Вот, там-то наша бывшая прачка и нашла себе неженатого матроса! Нашла без проблем, всё-таки они три месяца без берега, ну а найти священника в те религиозные ещё дни было не слишком сложно: и в команде был корабельный, праздновавший рядом, и при таверне могли ещё сохраняться исповедальни для капитанов, где в ганзейские времена они каялись в ошибках, допущенных при исполнении своих капитанских обязанностей.
    Когда тот матрос проснулся и понял, с кем отныне связана его судьба, было уже поздно! То ещё вспомним, что времена почитания женщины на корабле дурной приметой были ещё впереди, а жёны ходили на военных кораблях вместе с мужьями, деля все трудности и лишения морских походов. От такой жены как наша бывшая кузнец не утаишь медяк из жалования и не гульнёшь на сторону в каком-нибудь заморском порту! Не известно, кого тот матрос потом боялся больше: морского чёрта, боцмана или жену?
    Но, за то! Когда однажды в море французы пошли на абордаж, внучка кузнецов и праматерь настоящего ботаника встала рядом со счастливо обретённым мужем и с диким рычанием резала каждого француза, брошенного злой судьбою в сторону её второй половины. Все матросы предпочитали абордажную резню пушечной перестрелке, лишавшей рук, ног да глаз и обрекавшей на муки нищеты! Все они предпочитали резню, наиболее вероятное лихо от которой – это либо заживающее ранение, либо окончательное избавление от трудов да борений жизни! Но, наш матрос особенно отличался этим предпочтением, ибо рядом с такой женой даже самая дикая резня делалась относительно безопасной.
    Из поколения в поколение ходили под военными флагами праматери настоящего ботаника подобно тому как их прабабки из поколения в поколение били молотами у пылающих горнов. Солёным морским ветром, под ударами цинги в открытом океане и малярии у тропических берегов, под грохот пушек да в абордажной резне закалялись праматери настоящего ботаника. Резня учила драться, море закаляло как сталь, то насылая жару и заставляя выдавать пресную воду по ложке в день, то безжалостно бичуя едва прикрытое бедняцкое тело матросской жены холодным дождём с пронизывающим до самых костей штормовым ветром.

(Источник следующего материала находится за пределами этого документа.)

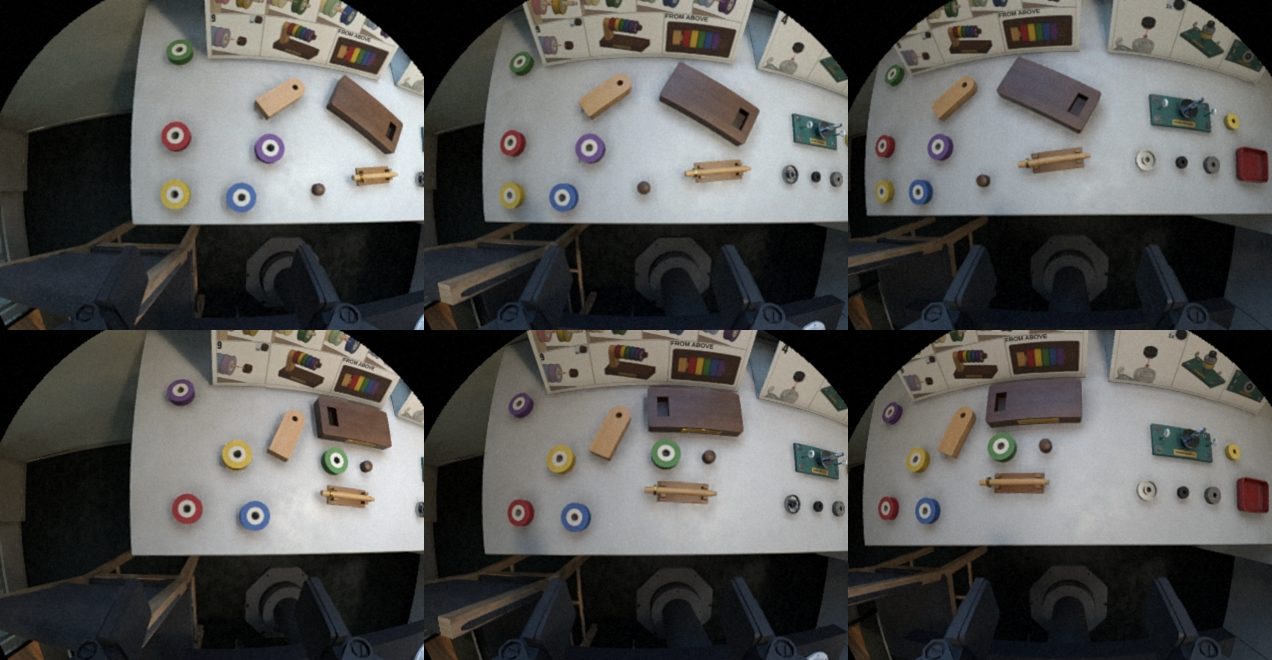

    Но, время шло, неся с собою перемены! И, вот уже считается женщина на корабле дурной приметой, и вот уже очередная реформа, суровая и по-видимому неизбежно необходимая, списывает жён военных моряков на берег. Но, даже всесокрушающие реформы бессильны сделать тихую образцовую домохозяйку, покорно ждущую мужа в четырёх стенах, из лихой абордажницы, дочери, внучки и возможно даже правнучки женщины-кузнеца, взошедшей на военную палубу и не раз пускавшей оружие в ход!
    В семнадцатом, да и в восемнадцатом столетии были всё же в родном Лондоне места, где могла найти работу списанная на берег дама с опытом палубной резни, ибо природа человека всегда требует кровавых зрелищ в поддержку ложного, но нужного ей ощущения собственного бессмертия. И, если ныне телевизор поставляет кровавые зрелища в изобилии, то в те века телевидение ещё не существовало, так что проблему приходилось решать адаптируя римский опыт к реалиям своего времени.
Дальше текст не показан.